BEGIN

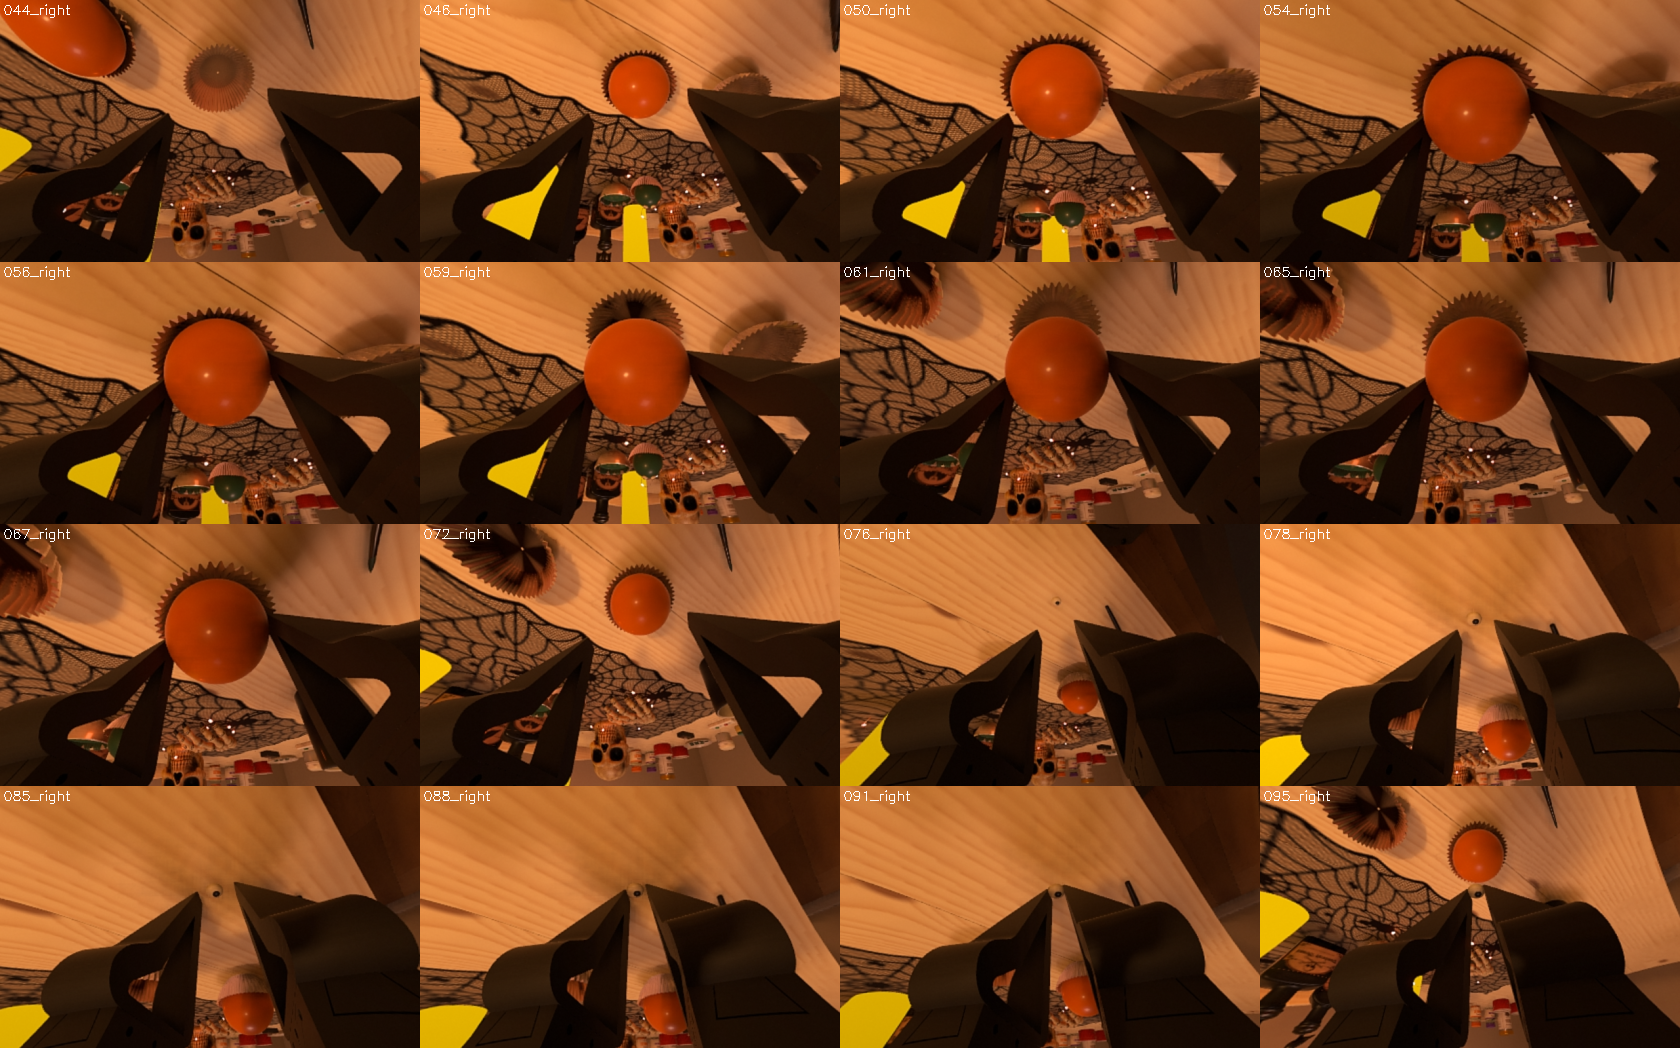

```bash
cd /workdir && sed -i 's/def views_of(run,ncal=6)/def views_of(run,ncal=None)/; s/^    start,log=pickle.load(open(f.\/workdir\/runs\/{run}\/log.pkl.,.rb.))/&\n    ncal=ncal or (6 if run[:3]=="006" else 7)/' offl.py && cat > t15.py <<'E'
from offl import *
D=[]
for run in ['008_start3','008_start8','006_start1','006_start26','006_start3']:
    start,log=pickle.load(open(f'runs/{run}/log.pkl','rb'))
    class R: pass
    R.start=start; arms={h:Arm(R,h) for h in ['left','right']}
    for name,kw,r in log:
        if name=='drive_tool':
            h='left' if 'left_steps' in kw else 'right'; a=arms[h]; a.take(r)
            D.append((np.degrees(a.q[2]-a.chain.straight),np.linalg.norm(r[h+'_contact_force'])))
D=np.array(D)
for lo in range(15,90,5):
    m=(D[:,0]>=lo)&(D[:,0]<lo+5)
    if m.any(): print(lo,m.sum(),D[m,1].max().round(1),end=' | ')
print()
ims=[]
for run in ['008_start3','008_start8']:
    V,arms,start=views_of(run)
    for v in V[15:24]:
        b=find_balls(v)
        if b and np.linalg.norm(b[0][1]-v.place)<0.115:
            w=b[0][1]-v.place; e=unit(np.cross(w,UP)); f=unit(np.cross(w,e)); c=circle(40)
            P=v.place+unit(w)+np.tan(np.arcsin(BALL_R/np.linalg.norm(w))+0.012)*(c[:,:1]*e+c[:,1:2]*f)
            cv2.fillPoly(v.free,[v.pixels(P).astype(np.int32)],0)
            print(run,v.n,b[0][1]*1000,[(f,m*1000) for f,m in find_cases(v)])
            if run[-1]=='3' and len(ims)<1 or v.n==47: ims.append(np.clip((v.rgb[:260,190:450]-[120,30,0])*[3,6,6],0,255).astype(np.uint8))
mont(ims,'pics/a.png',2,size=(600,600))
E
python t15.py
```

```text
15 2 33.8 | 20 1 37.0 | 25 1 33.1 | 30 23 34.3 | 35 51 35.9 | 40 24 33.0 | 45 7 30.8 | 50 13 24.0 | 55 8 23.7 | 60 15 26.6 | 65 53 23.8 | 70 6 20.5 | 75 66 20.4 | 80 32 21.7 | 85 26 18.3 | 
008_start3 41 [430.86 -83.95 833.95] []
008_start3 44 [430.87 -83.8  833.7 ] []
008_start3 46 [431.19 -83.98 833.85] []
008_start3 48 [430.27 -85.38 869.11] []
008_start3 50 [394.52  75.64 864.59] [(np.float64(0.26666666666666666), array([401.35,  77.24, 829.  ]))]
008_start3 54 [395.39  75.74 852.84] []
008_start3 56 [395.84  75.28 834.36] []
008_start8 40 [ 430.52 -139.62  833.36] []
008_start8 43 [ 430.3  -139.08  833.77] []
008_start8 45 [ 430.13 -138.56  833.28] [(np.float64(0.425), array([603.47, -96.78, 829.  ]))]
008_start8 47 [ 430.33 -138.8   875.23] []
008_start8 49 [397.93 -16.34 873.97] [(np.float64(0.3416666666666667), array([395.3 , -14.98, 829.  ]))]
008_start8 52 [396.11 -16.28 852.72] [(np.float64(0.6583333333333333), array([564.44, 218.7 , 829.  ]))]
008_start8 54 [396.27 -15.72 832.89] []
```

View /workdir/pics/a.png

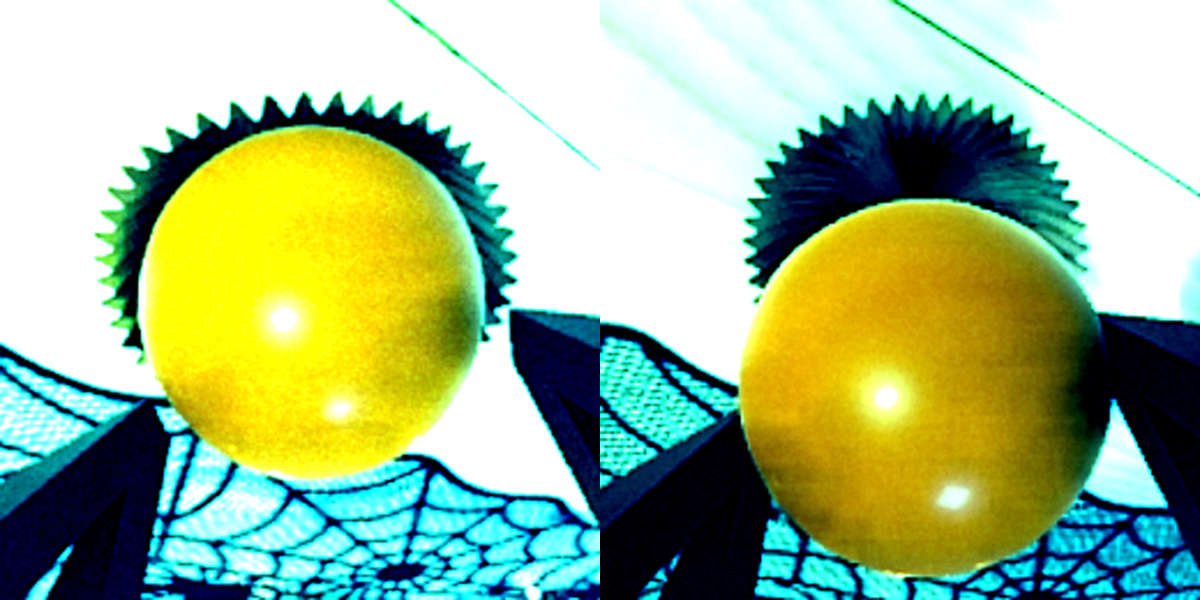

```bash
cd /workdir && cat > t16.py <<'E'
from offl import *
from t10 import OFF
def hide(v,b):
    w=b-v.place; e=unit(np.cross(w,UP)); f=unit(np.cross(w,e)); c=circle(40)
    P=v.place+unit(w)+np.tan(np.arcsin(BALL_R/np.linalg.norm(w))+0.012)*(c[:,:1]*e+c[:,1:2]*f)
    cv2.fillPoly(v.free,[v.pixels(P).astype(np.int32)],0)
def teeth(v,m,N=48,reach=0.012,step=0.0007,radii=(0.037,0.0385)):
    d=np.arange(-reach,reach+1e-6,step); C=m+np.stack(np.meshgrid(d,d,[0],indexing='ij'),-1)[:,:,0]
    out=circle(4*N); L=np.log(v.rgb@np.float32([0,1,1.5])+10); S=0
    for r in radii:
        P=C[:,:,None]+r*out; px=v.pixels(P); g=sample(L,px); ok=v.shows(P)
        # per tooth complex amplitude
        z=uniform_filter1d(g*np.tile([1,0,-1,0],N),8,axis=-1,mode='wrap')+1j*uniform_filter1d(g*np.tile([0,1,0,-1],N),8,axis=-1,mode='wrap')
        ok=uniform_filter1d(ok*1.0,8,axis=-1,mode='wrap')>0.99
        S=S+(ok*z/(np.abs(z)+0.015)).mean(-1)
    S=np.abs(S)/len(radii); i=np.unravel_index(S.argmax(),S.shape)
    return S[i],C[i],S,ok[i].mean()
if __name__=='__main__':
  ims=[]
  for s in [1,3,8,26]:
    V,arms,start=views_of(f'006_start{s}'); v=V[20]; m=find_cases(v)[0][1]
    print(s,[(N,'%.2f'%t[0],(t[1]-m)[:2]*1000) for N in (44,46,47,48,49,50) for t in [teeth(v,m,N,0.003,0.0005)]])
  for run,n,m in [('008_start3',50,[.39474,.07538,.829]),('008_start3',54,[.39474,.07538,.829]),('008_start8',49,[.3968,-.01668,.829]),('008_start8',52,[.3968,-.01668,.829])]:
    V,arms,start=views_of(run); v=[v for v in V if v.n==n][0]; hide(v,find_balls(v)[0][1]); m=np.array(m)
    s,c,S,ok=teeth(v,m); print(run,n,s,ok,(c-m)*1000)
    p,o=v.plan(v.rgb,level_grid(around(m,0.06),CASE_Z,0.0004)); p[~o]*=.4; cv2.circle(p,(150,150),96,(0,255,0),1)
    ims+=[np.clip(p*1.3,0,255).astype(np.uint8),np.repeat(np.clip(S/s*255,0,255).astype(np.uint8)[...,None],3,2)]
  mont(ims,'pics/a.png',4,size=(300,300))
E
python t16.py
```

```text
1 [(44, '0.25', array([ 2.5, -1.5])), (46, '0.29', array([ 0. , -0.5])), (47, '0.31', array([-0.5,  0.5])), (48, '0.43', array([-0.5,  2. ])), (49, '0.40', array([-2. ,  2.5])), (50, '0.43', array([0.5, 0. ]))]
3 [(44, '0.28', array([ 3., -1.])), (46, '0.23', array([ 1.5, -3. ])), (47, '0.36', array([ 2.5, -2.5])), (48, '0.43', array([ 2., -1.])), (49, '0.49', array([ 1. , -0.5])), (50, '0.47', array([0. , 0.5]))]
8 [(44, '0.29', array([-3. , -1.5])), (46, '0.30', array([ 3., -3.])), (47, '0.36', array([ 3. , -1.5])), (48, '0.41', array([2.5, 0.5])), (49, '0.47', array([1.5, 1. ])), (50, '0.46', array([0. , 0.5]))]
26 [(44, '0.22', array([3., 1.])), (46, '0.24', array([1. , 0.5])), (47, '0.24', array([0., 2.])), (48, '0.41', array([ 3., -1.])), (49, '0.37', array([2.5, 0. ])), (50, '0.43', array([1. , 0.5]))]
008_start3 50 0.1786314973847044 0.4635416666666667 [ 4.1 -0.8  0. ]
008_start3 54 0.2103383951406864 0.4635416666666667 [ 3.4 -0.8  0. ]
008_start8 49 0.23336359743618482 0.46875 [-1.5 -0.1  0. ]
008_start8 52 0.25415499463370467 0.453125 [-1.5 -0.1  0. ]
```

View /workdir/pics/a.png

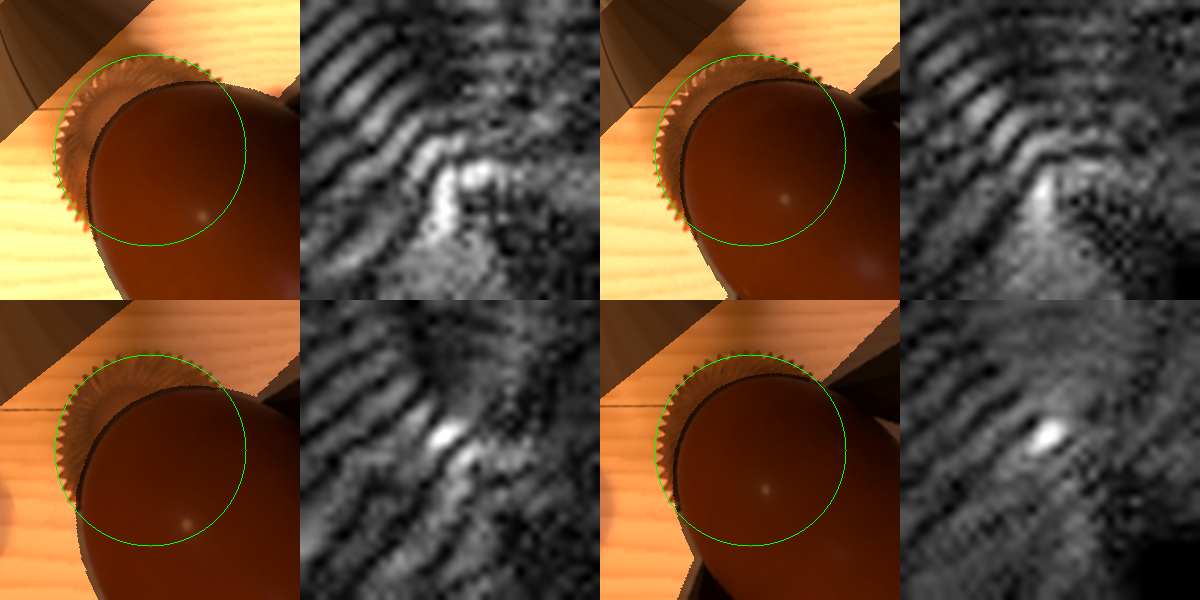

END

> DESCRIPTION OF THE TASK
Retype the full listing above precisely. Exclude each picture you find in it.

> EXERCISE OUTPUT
```bash
cd /workdir && sed -i 's/def views_of(run,ncal=6)/def views_of(run,ncal=None)/; s/^    start,log=pickle.load(open(f.\/workdir\/runs\/{run}\/log.pkl.,.rb.))/&\n    ncal=ncal or (6 if run[:3]=="006" else 7)/' offl.py && cat > t15.py <<'E'
from offl import *
D=[]
for run in ['008_start3','008_start8','006_start1','006_start26','006_start3']:
    start,log=pickle.load(open(f'runs/{run}/log.pkl','rb'))
    class R: pass
    R.start=start; arms={h:Arm(R,h) for h in ['left','right']}
    for name,kw,r in log:
        if name=='drive_tool':
            h='left' if 'left_steps' in kw else 'right'; a=arms[h]; a.take(r)
            D.append((np.degrees(a.q[2]-a.chain.straight),np.linalg.norm(r[h+'_contact_force'])))
D=np.array(D)
for lo in range(15,90,5):
    m=(D[:,0]>=lo)&(D[:,0]<lo+5)
    if m.any(): print(lo,m.sum(),D[m,1].max().round(1),end=' | ')
print()
ims=[]
for run in ['008_start3','008_start8']:
    V,arms,start=views_of(run)
    for v in V[15:24]:
        b=find_balls(v)
        if b and np.linalg.norm(b[0][1]-v.place)<0.115:
            w=b[0][1]-v.place; e=unit(np.cross(w,UP)); f=unit(np.cross(w,e)); c=circle(40)
            P=v.place+unit(w)+np.tan(np.arcsin(BALL_R/np.linalg.norm(w))+0.012)*(c[:,:1]*e+c[:,1:2]*f)
            cv2.fillPoly(v.free,[v.pixels(P).astype(np.int32)],0)
            print(run,v.n,b[0][1]*1000,[(f,m*1000) for f,m in find_cases(v)])
            if run[-1]=='3' and len(ims)<1 or v.n==47: ims.append(np.clip((v.rgb[:260,190:450]-[120,30,0])*[3,6,6],0,255).astype(np.uint8))
mont(ims,'pics/a.png',2,size=(600,600))
E
python t15.py
```

```text
15 2 33.8 | 20 1 37.0 | 25 1 33.1 | 30 23 34.3 | 35 51 35.9 | 40 24 33.0 | 45 7 30.8 | 50 13 24.0 | 55 8 23.7 | 60 15 26.6 | 65 53 23.8 | 70 6 20.5 | 75 66 20.4 | 80 32 21.7 | 85 26 18.3 | 
008_start3 41 [430.86 -83.95 833.95] []
008_start3 44 [430.87 -83.8  833.7 ] []
008_start3 46 [431.19 -83.98 833.85] []
008_start3 48 [430.27 -85.38 869.11] []
008_start3 50 [394.52  75.64 864.59] [(np.float64(0.26666666666666666), array([401.35,  77.24, 829.  ]))]
008_start3 54 [395.39  75.74 852.84] []
008_start3 56 [395.84  75.28 834.36] []
008_start8 40 [ 430.52 -139.62  833.36] []
008_start8 43 [ 430.3  -139.08  833.77] []
008_start8 45 [ 430.13 -138.56  833.28] [(np.float64(0.425), array([603.47, -96.78, 829.  ]))]
008_start8 47 [ 430.33 -138.8   875.23] []
008_start8 49 [397.93 -16.34 873.97] [(np.float64(0.3416666666666667), array([395.3 , -14.98, 829.  ]))]
008_start8 52 [396.11 -16.28 852.72] [(np.float64(0.6583333333333333), array([564.44, 218.7 , 829.  ]))]
008_start8 54 [396.27 -15.72 832.89] []
```

View /workdir/pics/a.png


```bash
cd /workdir && cat > t16.py <<'E'
from offl import *
from t10 import OFF
def hide(v,b):
    w=b-v.place; e=unit(np.cross(w,UP)); f=unit(np.cross(w,e)); c=circle(40)
    P=v.place+unit(w)+np.tan(np.arcsin(BALL_R/np.linalg.norm(w))+0.012)*(c[:,:1]*e+c[:,1:2]*f)
    cv2.fillPoly(v.free,[v.pixels(P).astype(np.int32)],0)
def teeth(v,m,N=48,reach=0.012,step=0.0007,radii=(0.037,0.0385)):
    d=np.arange(-reach,reach+1e-6,step); C=m+np.stack(np.meshgrid(d,d,[0],indexing='ij'),-1)[:,:,0]
    out=circle(4*N); L=np.log(v.rgb@np.float32([0,1,1.5])+10); S=0
    for r in radii:
        P=C[:,:,None]+r*out; px=v.pixels(P); g=sample(L,px); ok=v.shows(P)
        # per tooth complex amplitude
        z=uniform_filter1d(g*np.tile([1,0,-1,0],N),8,axis=-1,mode='wrap')+1j*uniform_filter1d(g*np.tile([0,1,0,-1],N),8,axis=-1,mode='wrap')
        ok=uniform_filter1d(ok*1.0,8,axis=-1,mode='wrap')>0.99
        S=S+(ok*z/(np.abs(z)+0.015)).mean(-1)
    S=np.abs(S)/len(radii); i=np.unravel_index(S.argmax(),S.shape)
    return S[i],C[i],S,ok[i].mean()
if __name__=='__main__':
  ims=[]
  for s in [1,3,8,26]:
    V,arms,start=views_of(f'006_start{s}'); v=V[20]; m=find_cases(v)[0][1]
    print(s,[(N,'%.2f'%t[0],(t[1]-m)[:2]*1000) for N in (44,46,47,48,49,50) for t in [teeth(v,m,N,0.003,0.0005)]])
  for run,n,m in [('008_start3',50,[.39474,.07538,.829]),('008_start3',54,[.39474,.07538,.829]),('008_start8',49,[.3968,-.01668,.829]),('008_start8',52,[.3968,-.01668,.829])]:
    V,arms,start=views_of(run); v=[v for v in V if v.n==n][0]; hide(v,find_balls(v)[0][1]); m=np.array(m)
    s,c,S,ok=teeth(v,m); print(run,n,s,ok,(c-m)*1000)
    p,o=v.plan(v.rgb,level_grid(around(m,0.06),CASE_Z,0.0004)); p[~o]*=.4; cv2.circle(p,(150,150),96,(0,255,0),1)
    ims+=[np.clip(p*1.3,0,255).astype(np.uint8),np.repeat(np.clip(S/s*255,0,255).astype(np.uint8)[...,None],3,2)]
  mont(ims,'pics/a.png',4,size=(300,300))
E
python t16.py
```

```text
1 [(44, '0.25', array([ 2.5, -1.5])), (46, '0.29', array([ 0. , -0.5])), (47, '0.31', array([-0.5,  0.5])), (48, '0.43', array([-0.5,  2. ])), (49, '0.40', array([-2. ,  2.5])), (50, '0.43', array([0.5, 0. ]))]
3 [(44, '0.28', array([ 3., -1.])), (46, '0.23', array([ 1.5, -3. ])), (47, '0.36', array([ 2.5, -2.5])), (48, '0.43', array([ 2., -1.])), (49, '0.49', array([ 1. , -0.5])), (50, '0.47', array([0. , 0.5]))]
8 [(44, '0.29', array([-3. , -1.5])), (46, '0.30', array([ 3., -3.])), (47, '0.36', array([ 3. , -1.5])), (48, '0.41', array([2.5, 0.5])), (49, '0.47', array([1.5, 1. ])), (50, '0.46', array([0. , 0.5]))]
26 [(44, '0.22', array([3., 1.])), (46, '0.24', array([1. , 0.5])), (47, '0.24', array([0., 2.])), (48, '0.41', array([ 3., -1.])), (49, '0.37', array([2.5, 0. ])), (50, '0.43', array([1. , 0.5]))]
008_start3 50 0.1786314973847044 0.4635416666666667 [ 4.1 -0.8  0. ]
008_start3 54 0.2103383951406864 0.4635416666666667 [ 3.4 -0.8  0. ]
008_start8 49 0.23336359743618482 0.46875 [-1.5 -0.1  0. ]
008_start8 52 0.25415499463370467 0.453125 [-1.5 -0.1  0. ]
```

View /workdir/pics/a.png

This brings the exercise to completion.